Improvement of supercritical carbon dioxide foam performance for EOR in sandstone reservoirs: An experimental and optimization study

Carbon capture is a way of reducing CO₂ emissions by capturing and storing CO₂ in geological reservoirs, deep saline aquifers, or using it for enhanced oil recovery (EOR). EOR using CO₂ is currently one of the most successful EOR techniques. Unfortunately, gas injection techniques suffer from high gas mobility and gravity override, which decrease the macroscopic sweep efficiency and ultimately the oil recovery. Foams may tackle these issues by decreasing gas mobility and gravity override; however, CO₂ generates weak foam at its critical conditions, and most reservoirs exist at high pressures and temperatures that exceed CO₂ critical conditions.
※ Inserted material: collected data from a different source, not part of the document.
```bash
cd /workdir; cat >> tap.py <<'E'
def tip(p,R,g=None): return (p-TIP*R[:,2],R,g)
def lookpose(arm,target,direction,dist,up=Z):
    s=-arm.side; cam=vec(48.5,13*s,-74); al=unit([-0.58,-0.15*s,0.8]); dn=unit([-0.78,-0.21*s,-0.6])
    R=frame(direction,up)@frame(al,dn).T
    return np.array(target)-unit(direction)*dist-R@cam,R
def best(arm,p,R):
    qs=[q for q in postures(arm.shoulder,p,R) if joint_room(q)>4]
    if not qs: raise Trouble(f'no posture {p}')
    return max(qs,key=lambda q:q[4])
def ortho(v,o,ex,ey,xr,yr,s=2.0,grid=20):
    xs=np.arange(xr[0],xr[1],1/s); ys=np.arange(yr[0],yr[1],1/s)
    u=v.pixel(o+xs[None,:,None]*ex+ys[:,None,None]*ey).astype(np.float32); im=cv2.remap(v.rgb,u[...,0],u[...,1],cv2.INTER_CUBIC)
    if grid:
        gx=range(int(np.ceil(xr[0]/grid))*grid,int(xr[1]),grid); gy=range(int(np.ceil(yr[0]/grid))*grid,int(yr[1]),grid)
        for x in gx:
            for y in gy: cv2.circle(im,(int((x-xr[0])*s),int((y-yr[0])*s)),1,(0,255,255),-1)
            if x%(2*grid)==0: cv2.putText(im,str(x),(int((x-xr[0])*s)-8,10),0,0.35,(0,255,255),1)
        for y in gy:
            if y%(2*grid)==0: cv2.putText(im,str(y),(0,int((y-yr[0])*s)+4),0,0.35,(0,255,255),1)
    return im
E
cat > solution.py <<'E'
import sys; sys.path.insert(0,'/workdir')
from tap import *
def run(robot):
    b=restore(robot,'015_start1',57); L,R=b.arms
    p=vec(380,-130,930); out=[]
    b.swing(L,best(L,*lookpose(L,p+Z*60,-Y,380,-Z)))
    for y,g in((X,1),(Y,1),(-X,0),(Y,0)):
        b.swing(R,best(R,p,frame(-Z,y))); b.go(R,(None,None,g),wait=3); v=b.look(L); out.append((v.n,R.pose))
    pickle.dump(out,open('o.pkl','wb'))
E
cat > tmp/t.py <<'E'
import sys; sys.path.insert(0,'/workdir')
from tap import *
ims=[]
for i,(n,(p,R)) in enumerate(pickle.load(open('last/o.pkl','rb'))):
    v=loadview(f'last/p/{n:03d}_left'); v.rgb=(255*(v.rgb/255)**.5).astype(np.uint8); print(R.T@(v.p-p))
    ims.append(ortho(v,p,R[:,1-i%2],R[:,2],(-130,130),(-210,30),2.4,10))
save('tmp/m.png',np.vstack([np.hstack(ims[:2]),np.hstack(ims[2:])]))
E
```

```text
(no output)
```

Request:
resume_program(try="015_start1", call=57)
In these conditions, these issues may be tackled by the partial replacement of CO₂ with nitrogen, as mixtures of CO₂ and N₂ can produce strong foam compared to the weak foam generated by CO₂ alone. Different core flooding experiments were conducted to investigate the effect of changing the CO₂/N₂ ratio, injection rate, and foam quality on the performance of the mixed foam. The results show that the foam quality, injection rate, and CO₂/N₂ ratio must be optimized for enhanced oil recovery. It was observed that increasing N₂ content above 20% improved the foam properties; however, it did not result in higher recovery. In addition, decreasing N₂ content below 10% did not help the recovery. The optimized foam quality appears to be approximately 80% with a CO₂/N₂ ratio of 4:1 and 0.5 cc/min injection rate to obtain the highest oil recovery. This study provides an effective and simple solution for improving and optimizing the parameters for mixed foam injection under reservoir conditions, which can produce more oil and store significant quantities of CO₂ underground.